In conclusion, Professor Dr. Yu Nakagawa and colleagues new models establish the DQ ring as a new class of mild, cysteine-selective electrophiles suitable for biochemical and pharmaceutical exploration. They provided convincing evidence that the 3,4-dihydroquinolizinium ring is an autonomous, tunable electrophile capable of engaging thiols under benign aqueous conditions, by isolating the minimal reactive unit of the natural product quinocidin. The implications extend beyond mere reagent development. The DQ scaffold introduces a permanent positive charge at the modification site, a property that could alter the electronic landscape of proteins in a predictable way. Such charge-modulating modifications could enable the design of novel biochemical tools for probing redox regulation or stabilizing specific protein conformations. Moreover, since the DQ ring can be readily synthesized and potentially derivatized, it provides a foundation for building small-molecule covalent inhibitors or fluorogenic probes targeting catalytic cysteines. In the broader context of medicinal chemistry, cysteine-targeted covalent drugs have re-emerged as a major frontier, from kinase inhibitors to antiviral agents. However, the success of such drugs depends critically on controlling reactivity to minimize off-target modification. The DQ ring, with its moderate but precise electrophilicity, could fill this gap between sluggish and overly aggressive electrophiles. The fact that it inhibited GAPDH, an archetypal thiol enzyme, hints at the potential to modulate other redox-active proteins involved in metabolism or oxidative stress responses. The study also highlights the power of natural product chemistry in inspiring new chemical logic. Quinocidin’s unusual ring system, once a structural curiosity, now stands as a template for rational electrophile design. Their findings validate the DQ core as a reactive center and open a conceptual path toward designing positively charged Michael acceptors with tunable reactivity. In a nutshell, the 3,4-dihydroquinolizinium ring emerges from the new study as a compact, selective, and synthetically accessible platform for cysteine modification and covalent enzyme inhibition. Indeed, the new discovery expands the chemist’s repertoire of thiol-reactive motifs and may, in time, underpin a new generation of site-specific protein conjugation or redox-modulating drugs.

About the author

Yu Nakagawa

is an associate professor in the institute for Glyco-core research (iGCORE) at Nagoya University. He graduated Kyoto University in 1997 and obtained his Ph.D. degree in Agriculture from the same university in 2002. After training as a JSPS research fellow (DC1, PD) at Kyoto University (Prof.
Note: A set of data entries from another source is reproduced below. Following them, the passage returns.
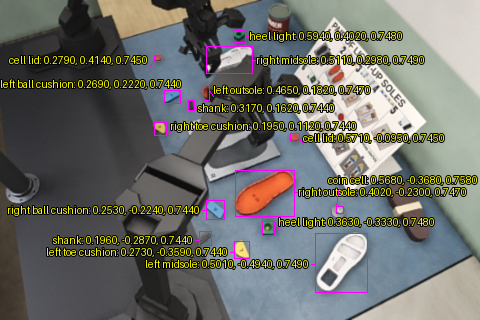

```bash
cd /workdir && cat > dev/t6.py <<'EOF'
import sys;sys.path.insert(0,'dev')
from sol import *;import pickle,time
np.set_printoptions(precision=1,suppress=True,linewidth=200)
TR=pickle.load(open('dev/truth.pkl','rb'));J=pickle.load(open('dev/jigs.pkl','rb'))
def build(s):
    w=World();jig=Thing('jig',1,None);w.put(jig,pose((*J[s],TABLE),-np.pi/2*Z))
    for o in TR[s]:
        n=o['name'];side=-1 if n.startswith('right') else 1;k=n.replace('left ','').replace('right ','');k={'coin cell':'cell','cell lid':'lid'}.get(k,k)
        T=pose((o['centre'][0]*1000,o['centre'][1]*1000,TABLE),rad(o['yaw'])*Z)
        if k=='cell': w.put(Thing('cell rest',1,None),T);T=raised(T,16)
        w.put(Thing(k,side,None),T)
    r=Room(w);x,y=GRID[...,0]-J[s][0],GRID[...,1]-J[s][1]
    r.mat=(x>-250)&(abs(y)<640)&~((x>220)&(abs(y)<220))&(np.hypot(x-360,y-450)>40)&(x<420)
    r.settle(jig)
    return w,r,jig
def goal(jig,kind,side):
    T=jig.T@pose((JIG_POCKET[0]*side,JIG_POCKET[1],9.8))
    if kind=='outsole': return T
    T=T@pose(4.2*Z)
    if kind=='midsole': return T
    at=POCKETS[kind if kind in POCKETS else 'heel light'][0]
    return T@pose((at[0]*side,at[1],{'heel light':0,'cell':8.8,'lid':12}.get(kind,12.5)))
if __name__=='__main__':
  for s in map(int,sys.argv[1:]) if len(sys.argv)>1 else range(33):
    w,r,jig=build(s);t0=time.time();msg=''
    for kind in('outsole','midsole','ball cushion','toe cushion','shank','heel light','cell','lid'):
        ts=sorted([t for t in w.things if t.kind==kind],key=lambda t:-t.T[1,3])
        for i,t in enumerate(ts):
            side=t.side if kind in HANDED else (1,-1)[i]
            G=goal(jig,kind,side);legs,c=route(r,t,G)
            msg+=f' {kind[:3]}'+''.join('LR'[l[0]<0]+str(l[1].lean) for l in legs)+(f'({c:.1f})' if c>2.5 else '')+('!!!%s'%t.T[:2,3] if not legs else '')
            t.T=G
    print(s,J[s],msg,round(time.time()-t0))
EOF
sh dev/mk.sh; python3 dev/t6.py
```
Kazuhiro Irie’s group) and a postdoc at Stanford University (Prof. Paul A. Wender’s group), he joined RIKEN (Prof. Yukishige Ito’s group) as a research scientist and was promoted to a senior research scientist. In 2014, he became an associate professor at Nagoya University (Prof. Makoto Ojika’s group) and then joined iGCORE. His research interest covers the development of natural product-based drugs and research tools, especially those targeting glycans of biological and pathological importance.

REFERENCE

Nakagawa Y, Manabe Y, Kondo W, Kondo T, Irie K. 3,4-Dihydroquinolizinium Ring, the Core Structure of Quinocidin, as a Cysteine-Selective Electrophile. Chempluschem. 2025;90(7):e202500149. doi: 10.1002/cplu.202500149. 

Chempluschem.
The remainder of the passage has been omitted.